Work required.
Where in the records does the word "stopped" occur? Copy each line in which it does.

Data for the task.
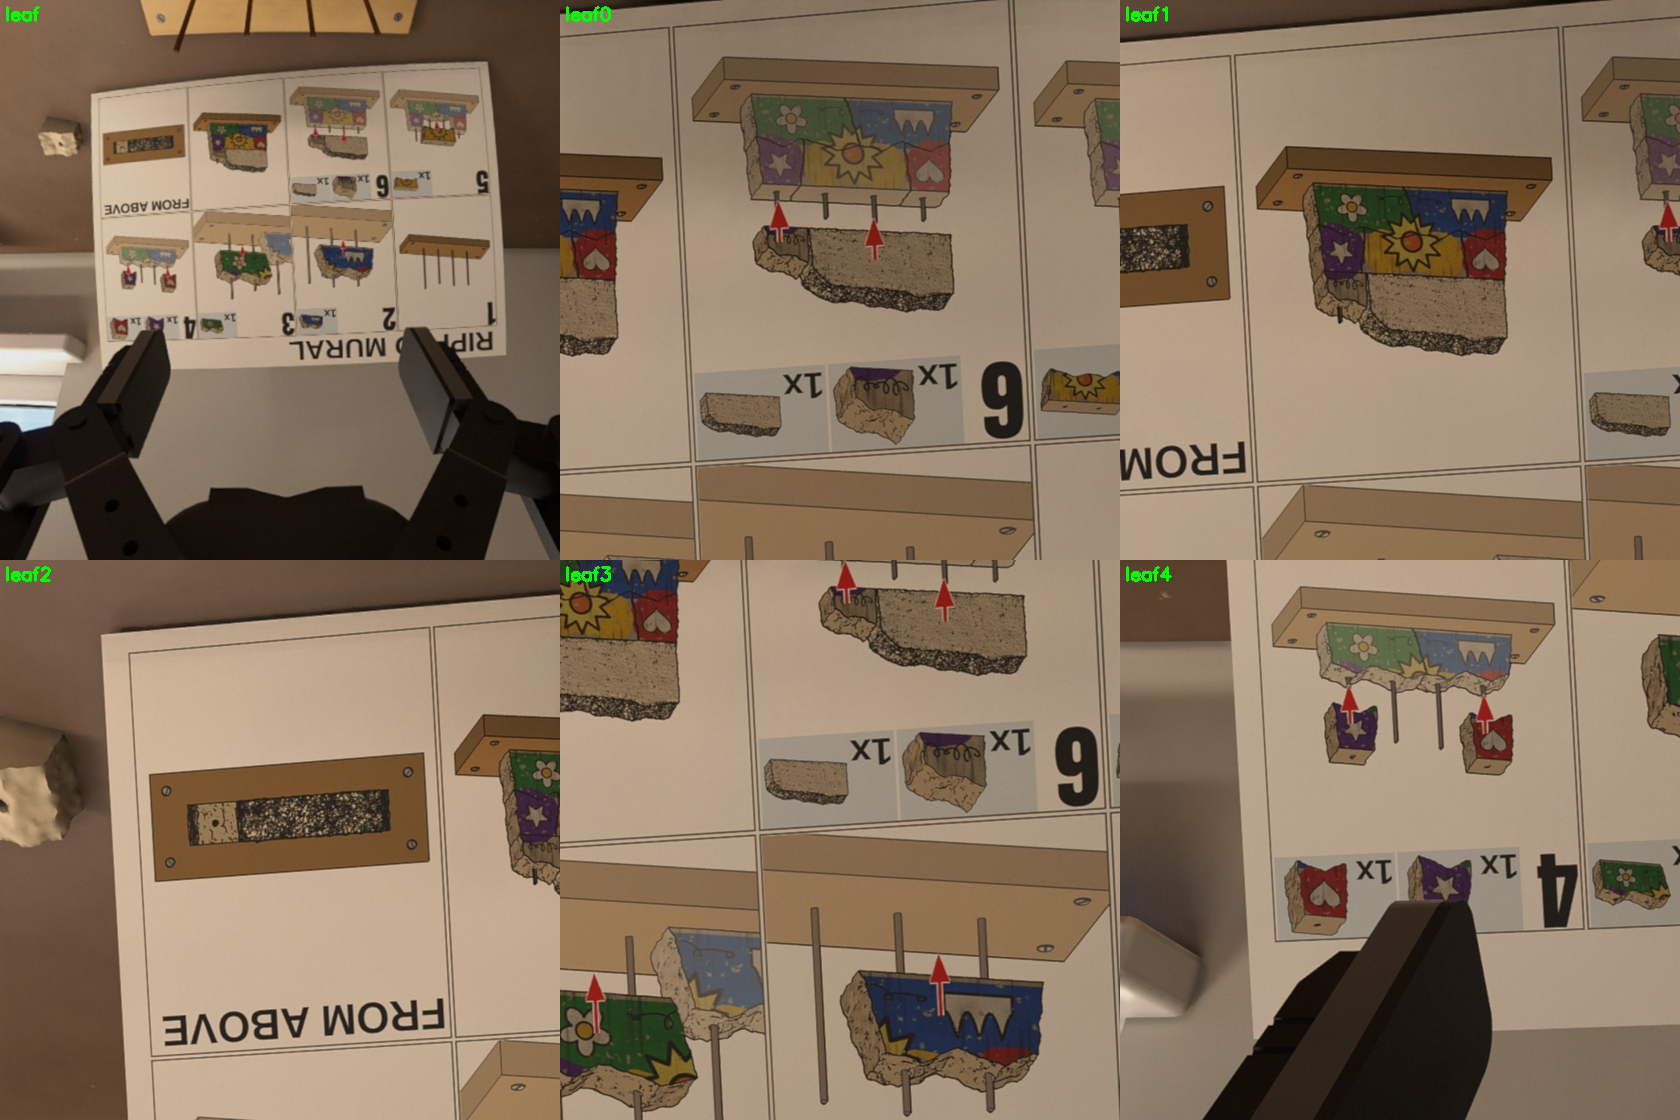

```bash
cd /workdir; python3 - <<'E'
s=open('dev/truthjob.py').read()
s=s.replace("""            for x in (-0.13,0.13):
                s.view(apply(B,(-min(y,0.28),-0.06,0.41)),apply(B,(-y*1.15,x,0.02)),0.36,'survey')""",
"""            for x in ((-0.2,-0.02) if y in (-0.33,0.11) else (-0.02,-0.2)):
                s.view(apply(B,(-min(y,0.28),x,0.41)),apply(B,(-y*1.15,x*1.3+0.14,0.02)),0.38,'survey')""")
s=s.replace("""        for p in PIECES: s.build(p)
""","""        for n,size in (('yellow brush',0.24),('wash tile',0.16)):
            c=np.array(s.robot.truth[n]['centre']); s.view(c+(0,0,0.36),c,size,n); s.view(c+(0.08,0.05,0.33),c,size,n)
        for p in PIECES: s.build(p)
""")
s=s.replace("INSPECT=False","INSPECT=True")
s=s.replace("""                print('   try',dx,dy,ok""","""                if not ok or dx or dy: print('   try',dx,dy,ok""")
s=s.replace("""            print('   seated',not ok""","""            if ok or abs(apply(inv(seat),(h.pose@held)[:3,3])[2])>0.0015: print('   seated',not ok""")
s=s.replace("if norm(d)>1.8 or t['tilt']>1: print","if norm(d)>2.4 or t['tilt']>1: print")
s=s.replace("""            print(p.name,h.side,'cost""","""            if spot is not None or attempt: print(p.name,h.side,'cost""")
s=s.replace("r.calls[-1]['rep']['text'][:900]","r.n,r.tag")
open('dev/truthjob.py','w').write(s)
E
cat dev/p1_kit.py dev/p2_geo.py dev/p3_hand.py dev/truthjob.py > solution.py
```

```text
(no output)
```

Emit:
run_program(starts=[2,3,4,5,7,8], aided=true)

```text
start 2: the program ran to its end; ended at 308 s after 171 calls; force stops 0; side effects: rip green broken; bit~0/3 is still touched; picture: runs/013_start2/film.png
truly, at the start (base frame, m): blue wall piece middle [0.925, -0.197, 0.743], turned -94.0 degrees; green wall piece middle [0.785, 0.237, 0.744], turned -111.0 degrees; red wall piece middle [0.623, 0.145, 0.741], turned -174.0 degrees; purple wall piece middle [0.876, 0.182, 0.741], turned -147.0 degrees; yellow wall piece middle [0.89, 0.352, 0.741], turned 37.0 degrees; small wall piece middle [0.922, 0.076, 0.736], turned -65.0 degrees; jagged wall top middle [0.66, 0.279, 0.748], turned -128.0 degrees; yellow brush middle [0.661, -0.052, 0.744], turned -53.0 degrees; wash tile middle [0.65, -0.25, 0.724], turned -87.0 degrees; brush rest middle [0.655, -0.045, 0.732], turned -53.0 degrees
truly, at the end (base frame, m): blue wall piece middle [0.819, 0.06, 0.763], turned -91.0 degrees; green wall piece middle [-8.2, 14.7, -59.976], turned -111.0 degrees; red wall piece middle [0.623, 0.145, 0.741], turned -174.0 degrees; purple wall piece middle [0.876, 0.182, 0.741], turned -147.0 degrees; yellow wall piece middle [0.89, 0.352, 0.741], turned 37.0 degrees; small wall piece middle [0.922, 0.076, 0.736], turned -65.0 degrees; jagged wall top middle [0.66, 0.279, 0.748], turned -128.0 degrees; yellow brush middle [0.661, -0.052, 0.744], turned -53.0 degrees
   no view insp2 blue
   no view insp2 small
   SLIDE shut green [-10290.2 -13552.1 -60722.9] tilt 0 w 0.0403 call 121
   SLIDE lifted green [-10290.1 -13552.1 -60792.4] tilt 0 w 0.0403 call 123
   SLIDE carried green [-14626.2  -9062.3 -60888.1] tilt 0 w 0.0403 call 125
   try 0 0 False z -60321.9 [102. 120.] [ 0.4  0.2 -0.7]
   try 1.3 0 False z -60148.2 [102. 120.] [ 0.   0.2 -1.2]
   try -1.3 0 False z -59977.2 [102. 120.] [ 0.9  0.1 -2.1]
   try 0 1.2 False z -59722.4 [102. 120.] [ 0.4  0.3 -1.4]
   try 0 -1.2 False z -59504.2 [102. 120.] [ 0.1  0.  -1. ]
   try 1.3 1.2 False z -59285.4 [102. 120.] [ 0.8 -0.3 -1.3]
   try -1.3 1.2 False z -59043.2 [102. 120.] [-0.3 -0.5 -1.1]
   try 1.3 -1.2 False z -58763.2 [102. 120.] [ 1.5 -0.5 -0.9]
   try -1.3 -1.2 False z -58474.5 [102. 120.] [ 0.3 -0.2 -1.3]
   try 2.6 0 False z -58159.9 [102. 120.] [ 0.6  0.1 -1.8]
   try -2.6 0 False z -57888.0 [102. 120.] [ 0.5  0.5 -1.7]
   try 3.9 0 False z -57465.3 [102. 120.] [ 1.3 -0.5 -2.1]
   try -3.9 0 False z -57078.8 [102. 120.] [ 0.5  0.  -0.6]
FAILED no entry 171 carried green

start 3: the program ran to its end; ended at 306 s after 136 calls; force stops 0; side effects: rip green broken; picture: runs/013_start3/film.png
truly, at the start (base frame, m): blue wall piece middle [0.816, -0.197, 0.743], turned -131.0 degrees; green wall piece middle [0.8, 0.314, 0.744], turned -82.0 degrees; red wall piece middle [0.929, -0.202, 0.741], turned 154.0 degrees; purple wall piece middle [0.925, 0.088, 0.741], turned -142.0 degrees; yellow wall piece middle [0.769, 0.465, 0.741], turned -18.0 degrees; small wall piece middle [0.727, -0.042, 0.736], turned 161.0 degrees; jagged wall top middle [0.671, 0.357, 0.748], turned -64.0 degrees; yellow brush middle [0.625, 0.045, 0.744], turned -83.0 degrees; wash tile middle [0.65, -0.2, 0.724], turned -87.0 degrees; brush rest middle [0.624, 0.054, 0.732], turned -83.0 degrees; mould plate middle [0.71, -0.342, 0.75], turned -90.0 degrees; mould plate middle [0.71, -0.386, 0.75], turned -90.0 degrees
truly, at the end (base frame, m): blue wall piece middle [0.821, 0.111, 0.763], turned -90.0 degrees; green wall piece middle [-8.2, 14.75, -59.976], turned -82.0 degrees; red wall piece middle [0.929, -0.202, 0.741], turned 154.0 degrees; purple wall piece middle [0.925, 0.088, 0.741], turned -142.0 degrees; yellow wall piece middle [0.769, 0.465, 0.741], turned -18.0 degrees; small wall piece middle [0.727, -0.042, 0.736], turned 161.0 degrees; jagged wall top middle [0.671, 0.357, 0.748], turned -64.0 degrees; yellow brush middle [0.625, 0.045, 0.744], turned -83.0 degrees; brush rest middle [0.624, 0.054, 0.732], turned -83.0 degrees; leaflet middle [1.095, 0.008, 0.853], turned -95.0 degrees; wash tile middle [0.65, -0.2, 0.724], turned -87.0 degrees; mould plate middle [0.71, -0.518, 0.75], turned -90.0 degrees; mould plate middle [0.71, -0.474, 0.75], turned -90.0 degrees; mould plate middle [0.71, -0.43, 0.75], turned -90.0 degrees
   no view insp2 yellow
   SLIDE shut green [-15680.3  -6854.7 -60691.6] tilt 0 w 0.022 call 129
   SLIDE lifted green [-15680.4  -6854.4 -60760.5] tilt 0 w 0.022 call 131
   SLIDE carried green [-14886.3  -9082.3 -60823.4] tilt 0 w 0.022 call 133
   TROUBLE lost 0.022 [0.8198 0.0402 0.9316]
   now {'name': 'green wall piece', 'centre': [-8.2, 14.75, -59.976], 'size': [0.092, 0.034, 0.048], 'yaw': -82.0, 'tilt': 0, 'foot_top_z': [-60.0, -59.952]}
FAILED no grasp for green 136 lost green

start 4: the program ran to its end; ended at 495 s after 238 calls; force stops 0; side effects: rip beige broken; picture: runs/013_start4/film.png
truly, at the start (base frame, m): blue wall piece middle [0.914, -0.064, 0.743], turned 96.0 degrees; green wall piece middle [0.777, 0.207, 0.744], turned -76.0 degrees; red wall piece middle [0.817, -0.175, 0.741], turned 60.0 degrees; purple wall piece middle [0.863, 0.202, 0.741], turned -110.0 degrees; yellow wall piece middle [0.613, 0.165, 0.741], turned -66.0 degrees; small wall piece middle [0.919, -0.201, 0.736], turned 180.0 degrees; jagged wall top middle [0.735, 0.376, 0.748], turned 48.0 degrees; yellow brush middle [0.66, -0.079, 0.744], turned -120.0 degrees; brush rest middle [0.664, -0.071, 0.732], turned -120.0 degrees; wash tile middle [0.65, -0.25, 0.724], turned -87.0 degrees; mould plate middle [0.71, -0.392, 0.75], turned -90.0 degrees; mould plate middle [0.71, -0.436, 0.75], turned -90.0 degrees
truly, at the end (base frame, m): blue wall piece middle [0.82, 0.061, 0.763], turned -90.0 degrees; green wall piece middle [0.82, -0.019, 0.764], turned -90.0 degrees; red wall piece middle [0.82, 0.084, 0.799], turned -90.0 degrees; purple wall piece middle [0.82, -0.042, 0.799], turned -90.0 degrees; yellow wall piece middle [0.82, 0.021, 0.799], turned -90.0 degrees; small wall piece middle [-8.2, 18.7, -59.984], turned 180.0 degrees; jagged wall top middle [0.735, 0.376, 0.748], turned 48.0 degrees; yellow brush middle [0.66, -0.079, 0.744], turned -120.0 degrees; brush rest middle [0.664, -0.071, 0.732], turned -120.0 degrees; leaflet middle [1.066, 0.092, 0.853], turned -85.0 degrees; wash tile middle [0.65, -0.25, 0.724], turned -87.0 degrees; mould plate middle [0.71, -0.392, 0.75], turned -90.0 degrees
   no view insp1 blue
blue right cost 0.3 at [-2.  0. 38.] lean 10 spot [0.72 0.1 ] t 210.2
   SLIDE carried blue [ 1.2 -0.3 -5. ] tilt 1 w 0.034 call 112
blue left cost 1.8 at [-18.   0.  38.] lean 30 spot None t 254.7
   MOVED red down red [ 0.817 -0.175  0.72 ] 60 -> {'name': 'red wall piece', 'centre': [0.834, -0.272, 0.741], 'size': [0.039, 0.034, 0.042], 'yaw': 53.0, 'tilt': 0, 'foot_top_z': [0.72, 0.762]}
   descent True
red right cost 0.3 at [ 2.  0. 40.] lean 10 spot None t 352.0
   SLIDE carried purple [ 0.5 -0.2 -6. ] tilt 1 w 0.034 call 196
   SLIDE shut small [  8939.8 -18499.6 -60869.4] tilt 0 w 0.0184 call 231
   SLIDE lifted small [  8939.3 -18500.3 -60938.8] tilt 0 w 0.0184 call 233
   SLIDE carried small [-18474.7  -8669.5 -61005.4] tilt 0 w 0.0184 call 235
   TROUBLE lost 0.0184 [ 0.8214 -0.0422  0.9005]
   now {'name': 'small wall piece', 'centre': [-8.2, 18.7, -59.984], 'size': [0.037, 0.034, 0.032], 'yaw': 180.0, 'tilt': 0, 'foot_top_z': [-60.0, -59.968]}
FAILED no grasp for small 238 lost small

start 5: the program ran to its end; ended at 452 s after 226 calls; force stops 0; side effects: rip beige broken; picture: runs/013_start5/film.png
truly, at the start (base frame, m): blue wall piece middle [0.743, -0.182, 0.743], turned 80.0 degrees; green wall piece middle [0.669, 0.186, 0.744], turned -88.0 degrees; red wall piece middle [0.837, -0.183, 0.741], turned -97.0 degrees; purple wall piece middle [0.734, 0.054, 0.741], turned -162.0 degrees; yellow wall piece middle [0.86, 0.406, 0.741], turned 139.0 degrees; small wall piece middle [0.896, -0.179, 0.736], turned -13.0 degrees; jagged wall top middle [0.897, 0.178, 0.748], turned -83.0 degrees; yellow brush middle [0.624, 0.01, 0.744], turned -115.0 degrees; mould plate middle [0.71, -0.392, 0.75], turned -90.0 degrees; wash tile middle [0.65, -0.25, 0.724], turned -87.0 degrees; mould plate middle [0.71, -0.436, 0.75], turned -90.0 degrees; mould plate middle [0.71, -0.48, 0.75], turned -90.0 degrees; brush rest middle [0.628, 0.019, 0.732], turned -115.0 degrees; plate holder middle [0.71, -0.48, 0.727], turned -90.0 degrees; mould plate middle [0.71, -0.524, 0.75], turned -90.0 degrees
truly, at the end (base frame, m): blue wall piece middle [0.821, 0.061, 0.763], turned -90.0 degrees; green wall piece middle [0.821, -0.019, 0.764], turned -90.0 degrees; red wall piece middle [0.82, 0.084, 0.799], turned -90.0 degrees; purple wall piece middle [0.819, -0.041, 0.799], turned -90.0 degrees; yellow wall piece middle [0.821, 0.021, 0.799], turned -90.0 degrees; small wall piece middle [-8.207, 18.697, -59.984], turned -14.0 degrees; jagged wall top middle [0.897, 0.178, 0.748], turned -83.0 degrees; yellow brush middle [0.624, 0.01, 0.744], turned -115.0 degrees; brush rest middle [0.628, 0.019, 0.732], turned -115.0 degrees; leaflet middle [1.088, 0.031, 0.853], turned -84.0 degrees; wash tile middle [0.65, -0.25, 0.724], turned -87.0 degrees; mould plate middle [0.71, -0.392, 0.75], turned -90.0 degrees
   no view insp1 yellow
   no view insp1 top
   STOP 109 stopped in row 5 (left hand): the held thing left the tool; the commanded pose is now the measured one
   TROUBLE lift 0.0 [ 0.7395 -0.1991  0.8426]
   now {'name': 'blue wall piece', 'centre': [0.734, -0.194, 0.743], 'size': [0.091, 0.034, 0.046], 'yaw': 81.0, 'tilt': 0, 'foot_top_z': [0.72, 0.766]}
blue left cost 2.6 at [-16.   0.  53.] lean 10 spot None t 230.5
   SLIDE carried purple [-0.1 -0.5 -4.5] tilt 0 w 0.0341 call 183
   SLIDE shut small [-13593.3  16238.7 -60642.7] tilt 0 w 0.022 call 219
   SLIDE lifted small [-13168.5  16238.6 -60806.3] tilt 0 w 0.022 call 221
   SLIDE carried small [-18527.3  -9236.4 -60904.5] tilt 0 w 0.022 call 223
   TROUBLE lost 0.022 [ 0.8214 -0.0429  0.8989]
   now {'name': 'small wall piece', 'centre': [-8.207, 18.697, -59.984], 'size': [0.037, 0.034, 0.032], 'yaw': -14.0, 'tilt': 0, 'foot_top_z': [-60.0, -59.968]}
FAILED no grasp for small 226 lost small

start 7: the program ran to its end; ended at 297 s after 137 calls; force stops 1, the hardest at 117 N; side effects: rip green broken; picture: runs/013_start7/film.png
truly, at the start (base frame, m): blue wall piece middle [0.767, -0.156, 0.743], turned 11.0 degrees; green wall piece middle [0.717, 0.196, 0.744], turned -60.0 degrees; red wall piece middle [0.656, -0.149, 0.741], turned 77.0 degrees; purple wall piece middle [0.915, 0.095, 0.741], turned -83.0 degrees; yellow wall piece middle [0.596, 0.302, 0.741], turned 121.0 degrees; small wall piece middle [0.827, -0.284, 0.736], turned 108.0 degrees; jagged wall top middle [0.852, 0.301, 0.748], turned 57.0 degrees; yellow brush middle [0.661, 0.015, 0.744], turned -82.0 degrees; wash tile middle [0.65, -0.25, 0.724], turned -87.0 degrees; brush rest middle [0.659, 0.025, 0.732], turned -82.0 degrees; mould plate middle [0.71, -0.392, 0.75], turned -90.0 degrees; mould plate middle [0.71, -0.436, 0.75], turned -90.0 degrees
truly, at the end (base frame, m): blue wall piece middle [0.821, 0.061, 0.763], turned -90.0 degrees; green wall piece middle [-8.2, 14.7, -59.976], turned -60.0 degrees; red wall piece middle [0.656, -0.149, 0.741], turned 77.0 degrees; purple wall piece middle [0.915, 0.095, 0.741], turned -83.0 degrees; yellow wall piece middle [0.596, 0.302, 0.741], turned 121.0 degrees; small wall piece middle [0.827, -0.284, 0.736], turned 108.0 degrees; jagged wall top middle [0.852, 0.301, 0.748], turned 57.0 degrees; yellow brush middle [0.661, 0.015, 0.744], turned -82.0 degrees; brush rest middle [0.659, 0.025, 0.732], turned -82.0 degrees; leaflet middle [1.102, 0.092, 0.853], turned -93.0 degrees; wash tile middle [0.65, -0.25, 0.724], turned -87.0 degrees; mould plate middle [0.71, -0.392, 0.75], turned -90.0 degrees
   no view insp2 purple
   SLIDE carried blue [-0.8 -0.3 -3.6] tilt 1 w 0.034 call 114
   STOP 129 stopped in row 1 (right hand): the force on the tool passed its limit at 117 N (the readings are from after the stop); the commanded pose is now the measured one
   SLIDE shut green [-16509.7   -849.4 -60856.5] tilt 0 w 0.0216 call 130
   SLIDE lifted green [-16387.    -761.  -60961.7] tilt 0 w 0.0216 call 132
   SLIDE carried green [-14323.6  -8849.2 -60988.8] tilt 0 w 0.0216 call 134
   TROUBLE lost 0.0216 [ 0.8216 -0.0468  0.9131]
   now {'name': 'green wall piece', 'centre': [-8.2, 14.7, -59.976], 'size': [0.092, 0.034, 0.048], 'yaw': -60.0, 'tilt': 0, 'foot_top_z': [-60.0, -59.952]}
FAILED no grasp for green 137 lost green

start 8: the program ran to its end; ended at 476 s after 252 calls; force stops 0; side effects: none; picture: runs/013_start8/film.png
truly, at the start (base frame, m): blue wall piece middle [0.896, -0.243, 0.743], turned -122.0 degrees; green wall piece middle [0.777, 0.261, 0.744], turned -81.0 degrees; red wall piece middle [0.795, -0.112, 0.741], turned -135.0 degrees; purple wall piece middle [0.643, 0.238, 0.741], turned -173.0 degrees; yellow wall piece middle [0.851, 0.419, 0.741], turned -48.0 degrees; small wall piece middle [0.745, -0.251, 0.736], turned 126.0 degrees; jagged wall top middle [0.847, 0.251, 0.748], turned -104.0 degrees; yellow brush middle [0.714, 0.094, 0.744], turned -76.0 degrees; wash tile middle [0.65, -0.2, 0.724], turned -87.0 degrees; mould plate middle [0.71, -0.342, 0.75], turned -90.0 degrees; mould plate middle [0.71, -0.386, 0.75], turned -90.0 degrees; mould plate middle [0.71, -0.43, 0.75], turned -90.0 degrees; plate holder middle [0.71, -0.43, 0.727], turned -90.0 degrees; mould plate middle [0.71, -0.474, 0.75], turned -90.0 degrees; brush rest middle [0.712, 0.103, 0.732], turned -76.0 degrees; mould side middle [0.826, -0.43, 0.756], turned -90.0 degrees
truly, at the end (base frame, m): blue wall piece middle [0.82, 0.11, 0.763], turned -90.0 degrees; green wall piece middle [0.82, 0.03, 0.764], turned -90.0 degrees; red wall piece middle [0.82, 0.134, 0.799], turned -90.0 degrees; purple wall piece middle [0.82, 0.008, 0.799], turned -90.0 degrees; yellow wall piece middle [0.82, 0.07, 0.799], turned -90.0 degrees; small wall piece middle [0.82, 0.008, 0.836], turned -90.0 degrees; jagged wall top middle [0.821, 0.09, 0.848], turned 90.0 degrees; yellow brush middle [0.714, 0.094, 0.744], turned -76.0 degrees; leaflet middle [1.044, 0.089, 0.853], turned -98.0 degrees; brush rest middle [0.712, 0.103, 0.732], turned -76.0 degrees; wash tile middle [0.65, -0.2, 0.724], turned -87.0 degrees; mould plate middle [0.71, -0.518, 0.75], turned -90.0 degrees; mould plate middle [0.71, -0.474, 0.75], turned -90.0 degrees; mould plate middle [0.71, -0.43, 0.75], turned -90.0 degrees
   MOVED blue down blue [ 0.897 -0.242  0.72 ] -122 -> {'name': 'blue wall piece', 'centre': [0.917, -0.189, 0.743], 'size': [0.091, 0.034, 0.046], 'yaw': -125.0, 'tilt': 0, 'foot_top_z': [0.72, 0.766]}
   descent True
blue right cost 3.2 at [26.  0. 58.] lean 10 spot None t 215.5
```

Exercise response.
   STOP 109 stopped in row 5 (left hand): the held thing left the tool; the commanded pose is now the measured one
   STOP 129 stopped in row 1 (right hand): the force on the tool passed its limit at 117 N (the readings are from after the stop); the commanded pose is now the measured one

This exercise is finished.